To this group went the job of designing, building and launching the first-ever privately-funded, reusable cargo-bearing spacecraft.

When the capture was confirmed, there were handshakes and hugs in Houston. When the capture was confirmed, there were chest-bumps and hugs in Hawthorne.

Epic accomplishment though it may be, the real takeaway is that disparate cultures with a common goal can work together to produce a great thing. This applies to every area of endeavor: the assembly of a car; the building of a sandcastle; the running of a country.

Mike Daisey is a monologist. He’ll stand before an audience for ninety minutes and tell stories. Upon leaving the theater, you’ll likely feel that you received the value of your ticket and then some. He engages you; speaks to issues you care about; informs you; motivates you. Many of his works can be seen on YouTube.

His most recent work, The Agony and the Ecstasy of Steve Jobs, tells of Daisey’s experiences in China as he collected anecdotes from factory workers who make Apple products. He paints pictures of Gestapo-like guards, slavish conditions, horrendous injuries, sardine can-like living quarters, suicides, underage labor…all in the name of the iPad, iPod and iPhone.

This stage presentation was so compelling that it attracted the attention of Public Radio International’s This American Life who asked Daisey for a 40-minute version of the story for presentation on that NPR show in January.

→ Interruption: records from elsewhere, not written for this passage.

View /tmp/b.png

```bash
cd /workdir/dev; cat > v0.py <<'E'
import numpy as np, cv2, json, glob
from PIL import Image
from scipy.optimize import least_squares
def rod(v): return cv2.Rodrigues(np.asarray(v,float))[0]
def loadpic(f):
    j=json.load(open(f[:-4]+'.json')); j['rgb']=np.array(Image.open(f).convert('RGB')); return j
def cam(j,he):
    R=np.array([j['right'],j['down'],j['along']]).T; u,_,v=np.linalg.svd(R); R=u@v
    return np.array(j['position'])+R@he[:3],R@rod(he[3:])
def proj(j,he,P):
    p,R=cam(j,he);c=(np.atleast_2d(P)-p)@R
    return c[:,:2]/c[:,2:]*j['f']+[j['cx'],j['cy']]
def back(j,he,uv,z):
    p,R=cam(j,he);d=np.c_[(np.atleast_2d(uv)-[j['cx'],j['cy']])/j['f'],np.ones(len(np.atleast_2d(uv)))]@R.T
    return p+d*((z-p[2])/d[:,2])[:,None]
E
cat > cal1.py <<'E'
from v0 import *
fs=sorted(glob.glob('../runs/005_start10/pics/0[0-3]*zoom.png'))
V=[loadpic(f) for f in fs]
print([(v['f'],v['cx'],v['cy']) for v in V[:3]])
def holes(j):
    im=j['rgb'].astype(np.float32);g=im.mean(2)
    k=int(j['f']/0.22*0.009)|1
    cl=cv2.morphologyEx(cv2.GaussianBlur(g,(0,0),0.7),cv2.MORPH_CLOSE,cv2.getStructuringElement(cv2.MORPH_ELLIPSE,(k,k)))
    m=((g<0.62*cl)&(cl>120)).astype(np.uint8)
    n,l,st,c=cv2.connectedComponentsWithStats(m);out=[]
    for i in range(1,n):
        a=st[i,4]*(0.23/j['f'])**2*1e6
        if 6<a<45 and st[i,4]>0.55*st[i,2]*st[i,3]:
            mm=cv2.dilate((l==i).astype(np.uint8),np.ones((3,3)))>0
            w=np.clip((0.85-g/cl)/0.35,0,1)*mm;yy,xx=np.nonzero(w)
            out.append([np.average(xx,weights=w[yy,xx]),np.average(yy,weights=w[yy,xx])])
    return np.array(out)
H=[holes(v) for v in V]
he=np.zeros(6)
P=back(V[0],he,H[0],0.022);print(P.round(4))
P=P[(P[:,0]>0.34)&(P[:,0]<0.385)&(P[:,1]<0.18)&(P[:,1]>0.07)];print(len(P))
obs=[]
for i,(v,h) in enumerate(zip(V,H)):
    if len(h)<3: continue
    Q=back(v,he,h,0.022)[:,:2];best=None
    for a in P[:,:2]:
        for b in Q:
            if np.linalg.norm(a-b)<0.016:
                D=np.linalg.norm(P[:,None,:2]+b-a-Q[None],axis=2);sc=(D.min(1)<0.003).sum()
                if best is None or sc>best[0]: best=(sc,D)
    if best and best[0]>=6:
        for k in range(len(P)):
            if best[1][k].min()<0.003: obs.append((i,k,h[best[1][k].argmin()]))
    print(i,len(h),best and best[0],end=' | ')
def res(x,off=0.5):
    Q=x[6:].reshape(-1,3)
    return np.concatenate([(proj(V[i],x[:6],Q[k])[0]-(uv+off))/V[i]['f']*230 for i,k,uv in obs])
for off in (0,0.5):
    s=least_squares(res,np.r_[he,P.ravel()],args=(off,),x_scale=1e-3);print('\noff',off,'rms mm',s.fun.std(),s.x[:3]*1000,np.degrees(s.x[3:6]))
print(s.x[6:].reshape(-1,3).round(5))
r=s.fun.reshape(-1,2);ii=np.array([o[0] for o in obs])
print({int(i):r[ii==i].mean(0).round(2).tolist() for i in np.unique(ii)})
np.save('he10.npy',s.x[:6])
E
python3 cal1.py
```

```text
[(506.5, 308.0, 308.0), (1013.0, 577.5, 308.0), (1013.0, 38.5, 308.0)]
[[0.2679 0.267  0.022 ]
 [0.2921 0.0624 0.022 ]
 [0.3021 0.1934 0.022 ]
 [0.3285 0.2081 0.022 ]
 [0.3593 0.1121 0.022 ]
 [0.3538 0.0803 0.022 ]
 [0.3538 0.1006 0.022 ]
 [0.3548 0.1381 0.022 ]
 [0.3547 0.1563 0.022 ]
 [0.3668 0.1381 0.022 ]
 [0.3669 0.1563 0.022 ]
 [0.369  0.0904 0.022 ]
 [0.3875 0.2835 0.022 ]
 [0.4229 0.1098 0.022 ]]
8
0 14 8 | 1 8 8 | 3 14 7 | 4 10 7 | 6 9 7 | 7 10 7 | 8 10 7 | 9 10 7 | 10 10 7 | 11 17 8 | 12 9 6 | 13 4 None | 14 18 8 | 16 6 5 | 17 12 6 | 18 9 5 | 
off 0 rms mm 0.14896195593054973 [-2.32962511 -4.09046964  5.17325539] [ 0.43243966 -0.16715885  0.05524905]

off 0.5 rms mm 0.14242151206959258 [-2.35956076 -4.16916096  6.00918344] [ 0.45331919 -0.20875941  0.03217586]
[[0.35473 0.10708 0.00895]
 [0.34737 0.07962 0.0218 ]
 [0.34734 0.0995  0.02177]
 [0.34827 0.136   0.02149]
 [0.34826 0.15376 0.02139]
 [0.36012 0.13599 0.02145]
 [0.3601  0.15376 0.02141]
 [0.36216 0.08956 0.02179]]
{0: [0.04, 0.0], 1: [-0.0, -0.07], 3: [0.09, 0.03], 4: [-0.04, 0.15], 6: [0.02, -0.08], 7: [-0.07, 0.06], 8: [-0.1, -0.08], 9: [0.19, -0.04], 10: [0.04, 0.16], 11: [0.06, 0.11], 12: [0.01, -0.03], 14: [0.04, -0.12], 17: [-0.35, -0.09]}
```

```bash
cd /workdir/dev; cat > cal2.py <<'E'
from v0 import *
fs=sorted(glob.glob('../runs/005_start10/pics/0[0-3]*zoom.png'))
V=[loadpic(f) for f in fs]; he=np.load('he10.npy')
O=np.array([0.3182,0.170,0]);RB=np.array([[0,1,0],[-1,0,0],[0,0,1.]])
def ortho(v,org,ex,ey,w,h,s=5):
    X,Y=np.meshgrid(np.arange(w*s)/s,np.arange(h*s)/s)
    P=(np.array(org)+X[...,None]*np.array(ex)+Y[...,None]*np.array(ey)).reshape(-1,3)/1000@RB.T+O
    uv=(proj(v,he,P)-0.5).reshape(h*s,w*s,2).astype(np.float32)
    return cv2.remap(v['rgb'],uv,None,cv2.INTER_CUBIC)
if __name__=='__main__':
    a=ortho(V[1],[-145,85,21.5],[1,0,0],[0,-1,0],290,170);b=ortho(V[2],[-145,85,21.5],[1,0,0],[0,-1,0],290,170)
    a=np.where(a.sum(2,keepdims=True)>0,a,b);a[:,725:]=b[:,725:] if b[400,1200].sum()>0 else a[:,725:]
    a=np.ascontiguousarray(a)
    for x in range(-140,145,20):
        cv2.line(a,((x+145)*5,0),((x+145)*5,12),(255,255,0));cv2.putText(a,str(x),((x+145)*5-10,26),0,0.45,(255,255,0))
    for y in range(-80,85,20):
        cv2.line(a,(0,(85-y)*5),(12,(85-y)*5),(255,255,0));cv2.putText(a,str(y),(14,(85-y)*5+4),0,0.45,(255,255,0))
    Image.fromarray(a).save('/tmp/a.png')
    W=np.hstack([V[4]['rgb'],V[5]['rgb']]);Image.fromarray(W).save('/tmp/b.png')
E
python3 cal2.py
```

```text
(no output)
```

I heard it. And then I listened to the rebroadcast a day later. And then I listened to the podcast. This was activist storytelling at its very best.

When the show’s host and producer Ira Glass Tweeted last Friday about a problem with the Daisey show, I was curious, but thought initially that some journalistic technicality had been discovered and TAL needed to do a ‘mea culpa’ in order to maintain its integrity. TAL would never air such a thing without rigorous vetting: standard operating procedure (and an audience expectation) for the show.

The problem is that Daisey lied his way through the vetting process, and TAL did not fact-check his assertions adequately. It then aired a show on NPR that was packed with fabrications.

To its credit, This American Life devoted its entire hour, this weekend, to an illumination of the problem. The program included an extensive interview with Daisey, asking the tough questions in the way I would’ve asked them: ‘Did you lie about…?’  Most telling were the long periods of silence during which Daisey considered the way in which he’d spin his answer. Glass was an excellent surrogate in this situation: he confronted Daisey boldly; he told Daisey that he felt lied to.

It should never have come to this.

No NPR listener expects journalistic integrity when Garrison Keillor launches into his tales of Lake Wobegon. The place doesn’t exist in reality, and we understand that the characters so lovingly portrayed are composites of people we might very well know if they weren’t fictitious.

Such is not the case with This American Life. As Glass, himself, explains, listeners should expect his show to adhere to the same journalistic standards as any other NPR program: complete truth – verified.

I fault Mike Daisey for lying to TAL. I do not fault him for this debacle. He is an artist who pretended to be a journalist in order to gather material for his performances. He then stitched disparately-gathered information together to suit his purposes. 

The real fault belongs to This American Life. Ira Glass manned up and accepted responsibility for airing the program. You could hear him thinking that no one would ever believe him again. You could hear him feeling like he’d failed a sacred trust.

He did.

Now we listeners have to wrestle with forgiveness. Do we discard our relationship with a program we’ve loved for seventeen years, or do we figure that its producers have been sufficiently – and publicly – punished? I’m leaning toward the latter, though I will admit that it will likely be a while before my anger subsides.